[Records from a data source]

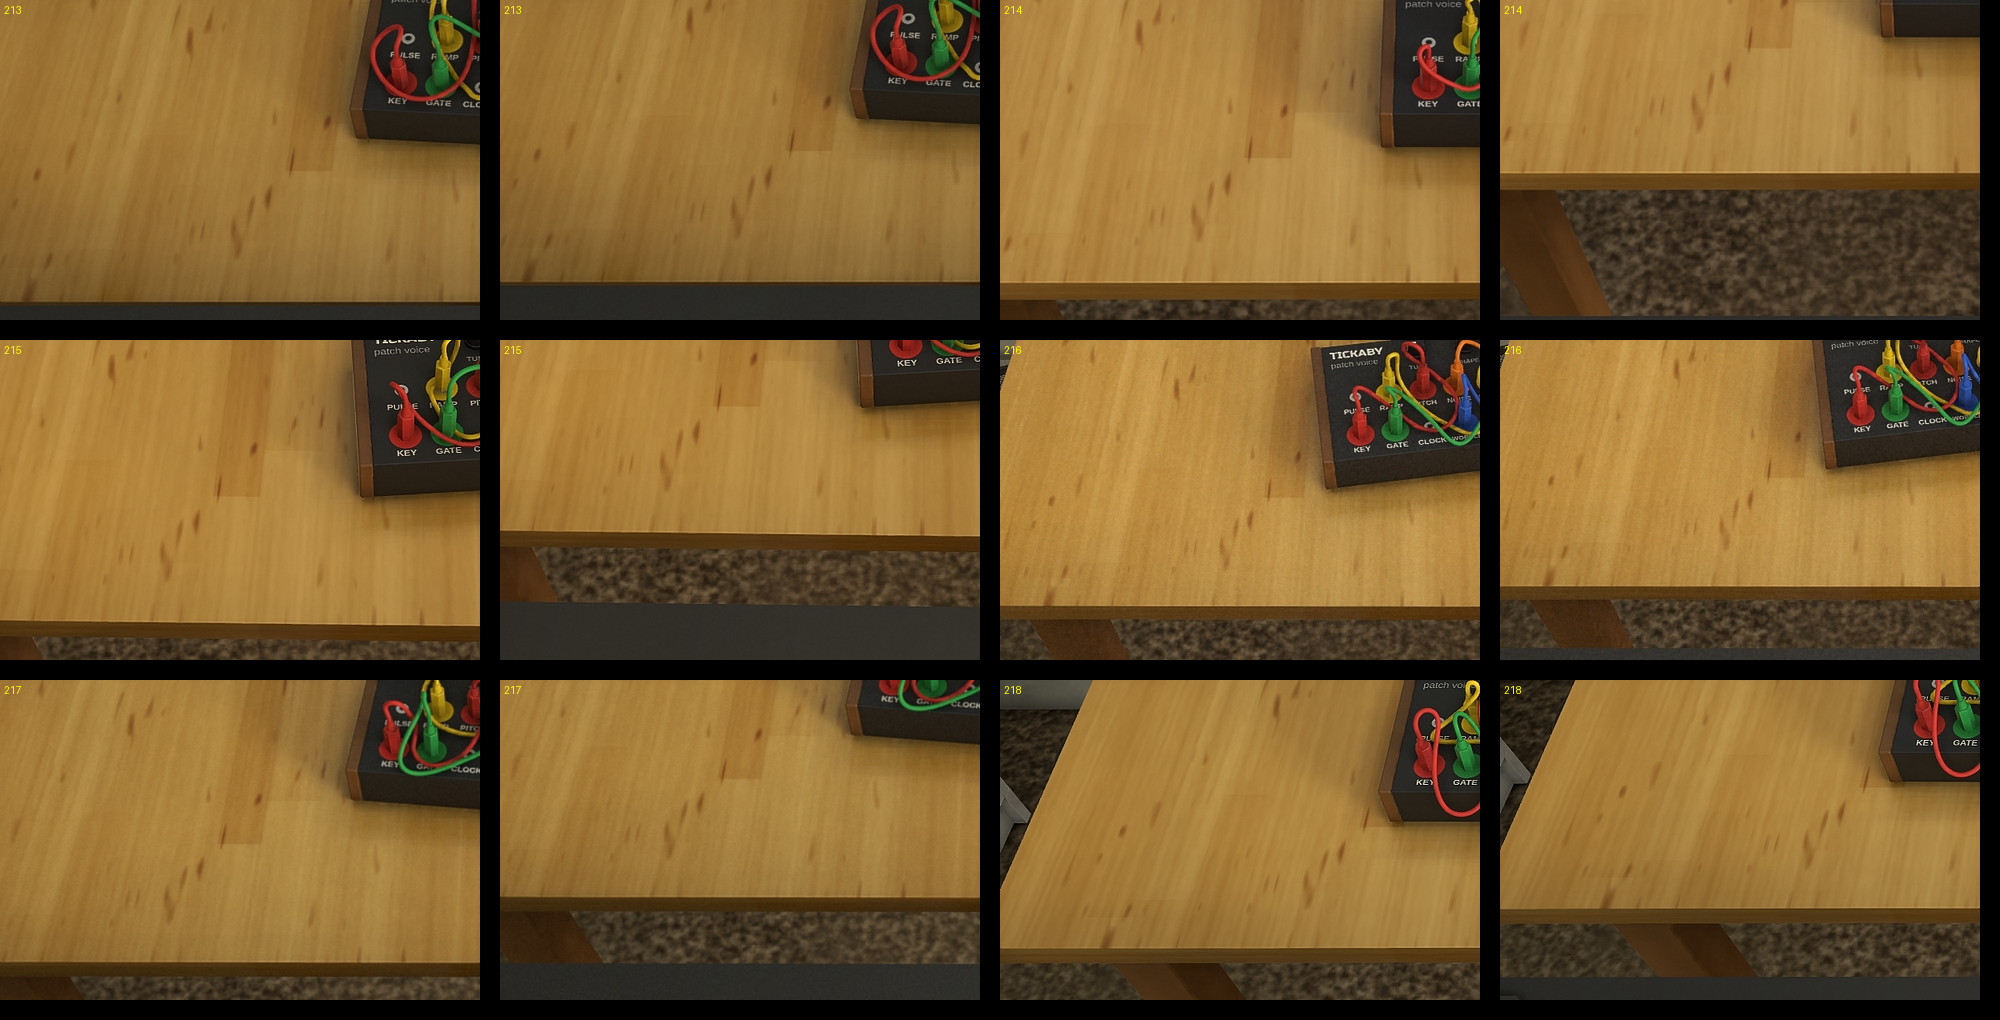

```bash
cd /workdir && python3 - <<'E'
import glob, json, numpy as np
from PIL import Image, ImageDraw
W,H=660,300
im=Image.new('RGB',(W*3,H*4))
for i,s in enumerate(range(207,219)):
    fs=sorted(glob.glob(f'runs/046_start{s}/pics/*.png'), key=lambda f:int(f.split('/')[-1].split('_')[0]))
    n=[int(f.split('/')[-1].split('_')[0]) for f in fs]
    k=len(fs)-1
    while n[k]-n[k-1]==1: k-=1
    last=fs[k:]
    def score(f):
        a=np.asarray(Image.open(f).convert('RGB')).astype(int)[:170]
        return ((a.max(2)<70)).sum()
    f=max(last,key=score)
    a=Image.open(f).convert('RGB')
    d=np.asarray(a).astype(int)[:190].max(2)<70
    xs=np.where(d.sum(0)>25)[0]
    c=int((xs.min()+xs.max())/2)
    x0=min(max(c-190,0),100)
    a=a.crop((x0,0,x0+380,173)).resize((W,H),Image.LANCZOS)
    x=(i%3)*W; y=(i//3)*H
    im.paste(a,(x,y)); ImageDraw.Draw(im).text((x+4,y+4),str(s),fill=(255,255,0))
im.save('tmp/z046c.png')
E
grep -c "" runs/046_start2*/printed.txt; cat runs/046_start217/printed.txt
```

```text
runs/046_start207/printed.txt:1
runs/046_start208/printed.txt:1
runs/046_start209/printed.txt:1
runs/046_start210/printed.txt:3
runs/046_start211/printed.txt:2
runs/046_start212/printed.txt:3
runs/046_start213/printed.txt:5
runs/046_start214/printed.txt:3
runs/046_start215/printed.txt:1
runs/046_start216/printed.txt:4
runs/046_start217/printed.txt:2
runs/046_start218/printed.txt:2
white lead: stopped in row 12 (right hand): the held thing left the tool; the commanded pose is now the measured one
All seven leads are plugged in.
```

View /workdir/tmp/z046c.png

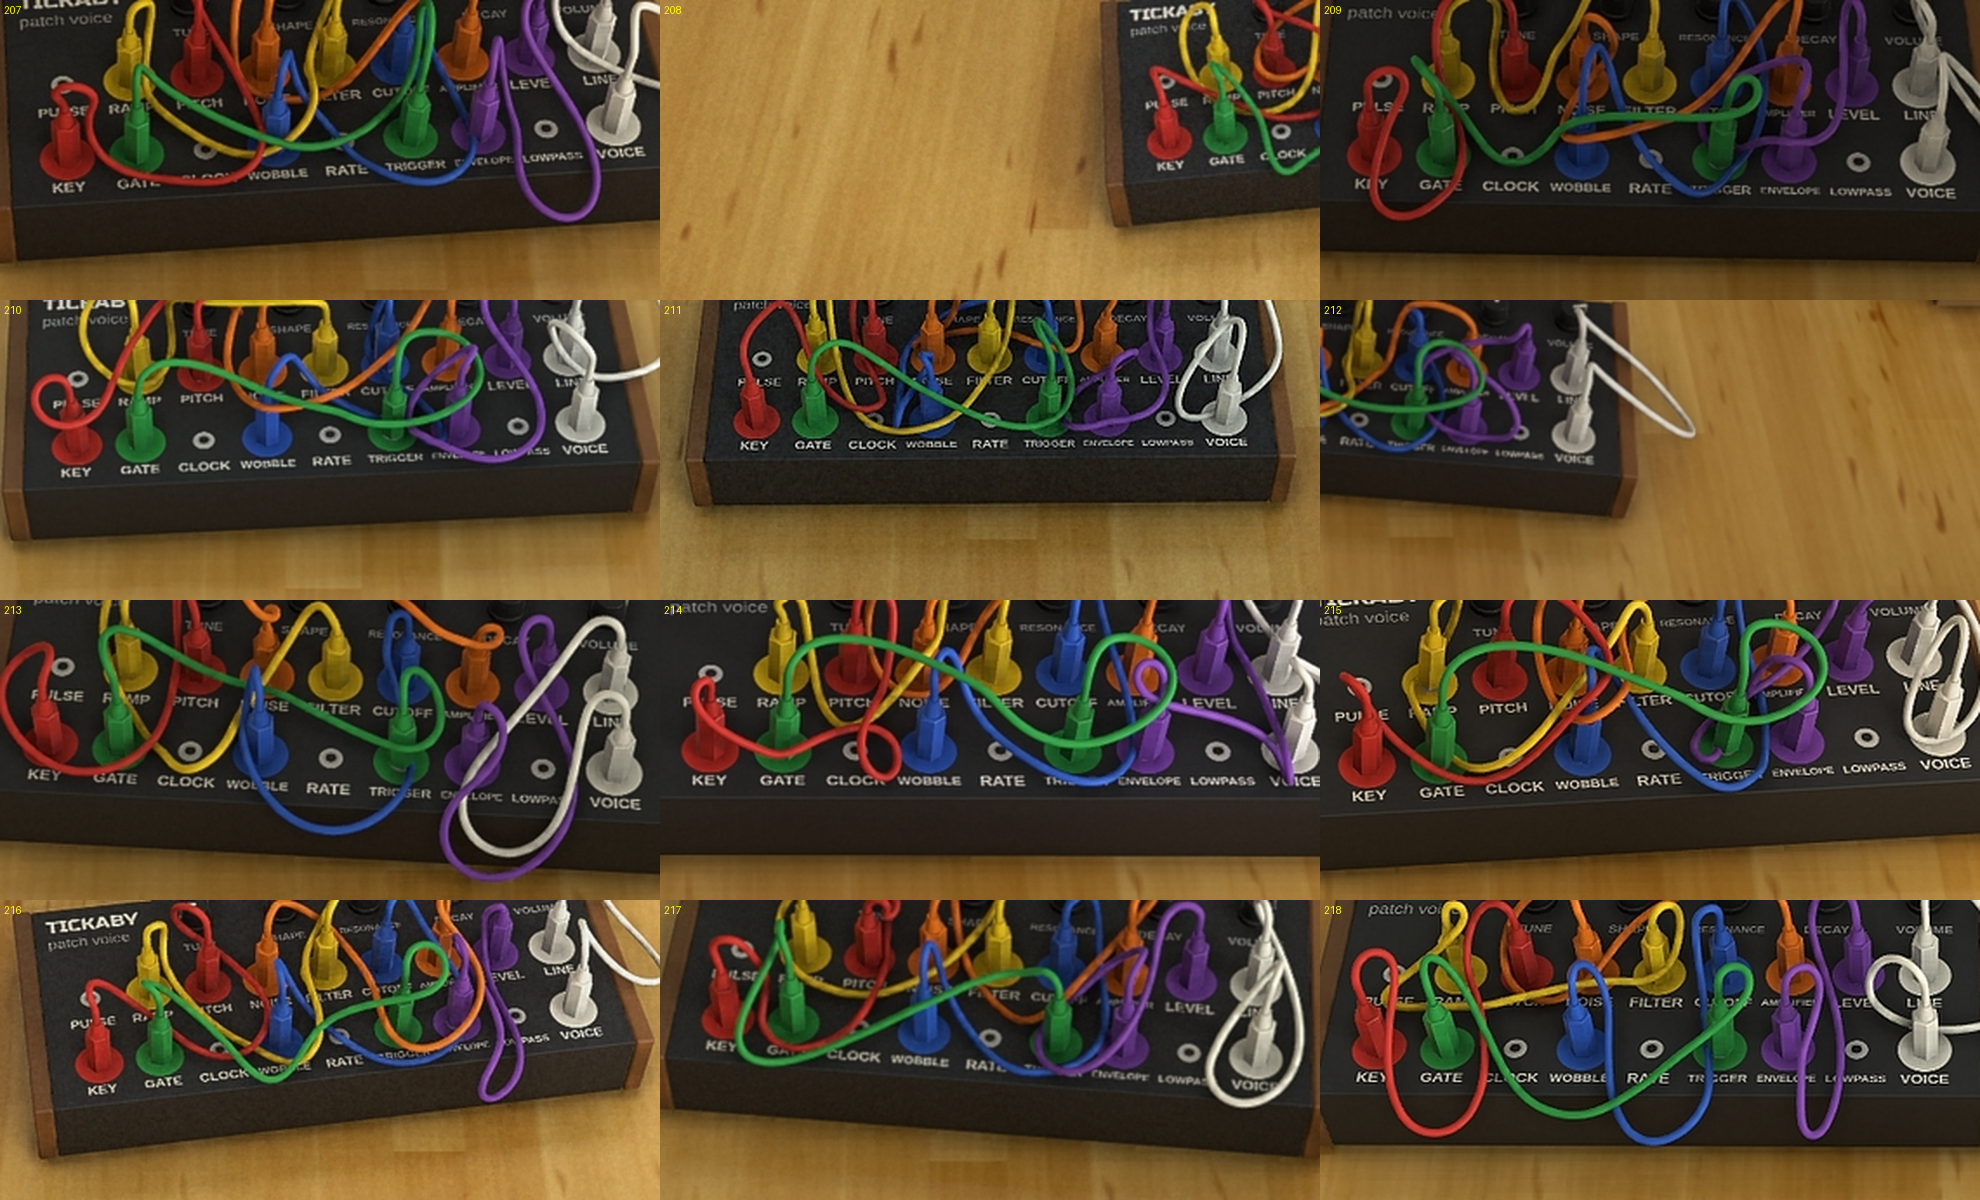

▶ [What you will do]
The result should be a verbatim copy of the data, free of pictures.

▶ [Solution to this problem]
```bash
cd /workdir && python3 - <<'E'
import glob, json, numpy as np
from PIL import Image, ImageDraw
W,H=660,300
im=Image.new('RGB',(W*3,H*4))
for i,s in enumerate(range(207,219)):
    fs=sorted(glob.glob(f'runs/046_start{s}/pics/*.png'), key=lambda f:int(f.split('/')[-1].split('_')[0]))
    n=[int(f.split('/')[-1].split('_')[0]) for f in fs]
    k=len(fs)-1
    while n[k]-n[k-1]==1: k-=1
    last=fs[k:]
    def score(f):
        a=np.asarray(Image.open(f).convert('RGB')).astype(int)[:170]
        return ((a.max(2)<70)).sum()
    f=max(last,key=score)
    a=Image.open(f).convert('RGB')
    d=np.asarray(a).astype(int)[:190].max(2)<70
    xs=np.where(d.sum(0)>25)[0]
    c=int((xs.min()+xs.max())/2)
    x0=min(max(c-190,0),100)
    a=a.crop((x0,0,x0+380,173)).resize((W,H),Image.LANCZOS)
    x=(i%3)*W; y=(i//3)*H
    im.paste(a,(x,y)); ImageDraw.Draw(im).text((x+4,y+4),str(s),fill=(255,255,0))
im.save('tmp/z046c.png')
E
grep -c "" runs/046_start2*/printed.txt; cat runs/046_start217/printed.txt
```

```text
runs/046_start207/printed.txt:1
runs/046_start208/printed.txt:1
runs/046_start209/printed.txt:1
runs/046_start210/printed.txt:3
runs/046_start211/printed.txt:2
runs/046_start212/printed.txt:3
runs/046_start213/printed.txt:5
runs/046_start214/printed.txt:3
runs/046_start215/printed.txt:1
runs/046_start216/printed.txt:4
runs/046_start217/printed.txt:2
runs/046_start218/printed.txt:2
white lead: stopped in row 12 (right hand): the held thing left the tool; the commanded pose is now the measured one
All seven leads are plugged in.
```

View /workdir/tmp/z046c.png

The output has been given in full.